California Senator Introduces Bill to Protect Privacy of Mobile Device Users' GPS Data
A bill introduced in the California Senate last week is designed to help consumers make more informed decisions about their privacy when installing new smartphone or tablet apps that track their location using GPS. Senate Bill 576, authored by Senator Mark Leno, requires vendors to give consumers a clear notice explaining how their location information will be used and shared when they install a new app. It also stipulates that app users give express consent before their geolocation data can be collected and shared.
Senator Leno said, “Part of the genius of today’s mobile apps is their ability to pinpoint a person’s precise location, but that information shouldn’t be gathered or shared without the user’s knowledge and permission.”
While many companies have developed geolocation privacy disclosures, finding this information can differ greatly depending on the device. SB 576 would ensure that all operating systems and mobile apps have a clear and prominently placed disclosure, and would require consumers to affirmatively opt in to the collection and sharing of location data.

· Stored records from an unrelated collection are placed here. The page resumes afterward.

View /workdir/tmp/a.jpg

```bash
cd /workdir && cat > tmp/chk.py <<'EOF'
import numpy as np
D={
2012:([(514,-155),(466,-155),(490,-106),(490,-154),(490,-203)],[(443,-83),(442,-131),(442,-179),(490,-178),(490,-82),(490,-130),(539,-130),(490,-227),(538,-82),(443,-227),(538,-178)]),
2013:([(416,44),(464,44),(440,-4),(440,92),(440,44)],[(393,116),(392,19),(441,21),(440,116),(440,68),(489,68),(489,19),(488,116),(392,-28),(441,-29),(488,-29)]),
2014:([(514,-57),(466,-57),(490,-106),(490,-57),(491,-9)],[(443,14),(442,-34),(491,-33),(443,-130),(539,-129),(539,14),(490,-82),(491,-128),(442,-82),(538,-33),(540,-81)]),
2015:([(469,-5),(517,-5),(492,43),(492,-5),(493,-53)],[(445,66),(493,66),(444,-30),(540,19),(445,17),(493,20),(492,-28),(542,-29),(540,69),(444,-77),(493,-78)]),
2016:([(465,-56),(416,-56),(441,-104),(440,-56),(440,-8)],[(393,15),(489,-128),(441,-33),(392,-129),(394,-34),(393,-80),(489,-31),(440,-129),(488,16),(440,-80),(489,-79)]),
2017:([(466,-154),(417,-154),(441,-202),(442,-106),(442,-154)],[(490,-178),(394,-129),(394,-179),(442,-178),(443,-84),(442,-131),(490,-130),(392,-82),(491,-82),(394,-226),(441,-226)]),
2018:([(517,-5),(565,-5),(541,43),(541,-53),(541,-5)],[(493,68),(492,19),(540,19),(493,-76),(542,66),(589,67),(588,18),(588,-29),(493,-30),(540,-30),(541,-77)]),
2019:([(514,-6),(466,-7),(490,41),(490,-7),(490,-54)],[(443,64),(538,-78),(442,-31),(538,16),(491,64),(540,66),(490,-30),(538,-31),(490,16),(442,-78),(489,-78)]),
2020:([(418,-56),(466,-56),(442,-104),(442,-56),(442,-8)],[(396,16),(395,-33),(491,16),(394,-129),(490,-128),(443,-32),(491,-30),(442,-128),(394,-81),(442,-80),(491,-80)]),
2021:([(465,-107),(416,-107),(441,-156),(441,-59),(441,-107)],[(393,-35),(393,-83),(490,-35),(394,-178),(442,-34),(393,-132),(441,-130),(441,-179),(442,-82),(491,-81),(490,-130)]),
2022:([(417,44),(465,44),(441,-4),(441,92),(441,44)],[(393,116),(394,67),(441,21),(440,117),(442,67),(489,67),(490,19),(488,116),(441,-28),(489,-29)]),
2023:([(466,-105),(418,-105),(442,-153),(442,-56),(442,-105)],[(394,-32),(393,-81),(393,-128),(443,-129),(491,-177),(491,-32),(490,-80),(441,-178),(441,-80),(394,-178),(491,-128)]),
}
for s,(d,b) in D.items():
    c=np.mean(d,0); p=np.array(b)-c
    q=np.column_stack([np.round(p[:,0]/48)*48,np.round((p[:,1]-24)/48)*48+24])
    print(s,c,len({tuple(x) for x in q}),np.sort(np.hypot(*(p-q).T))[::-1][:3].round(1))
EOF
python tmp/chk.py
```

According to a study by Common Sense Media, the number of children who have access to smartphones and tablets doubled between 2011 and 2013, and the amount of time they spent using these smart devices tripled. A 2012 Federal Trade Commission report that collected data on mobile apps for children found that apps were sharing information (including geolocation data, device identification and phone numbers) with third parties without disclosing that fact to the smartphone or tablet user.
SB 576 will be heard in policy committees in the Senate this spring.
Christopher Piehler is the former editor-in-chief of THE Journal.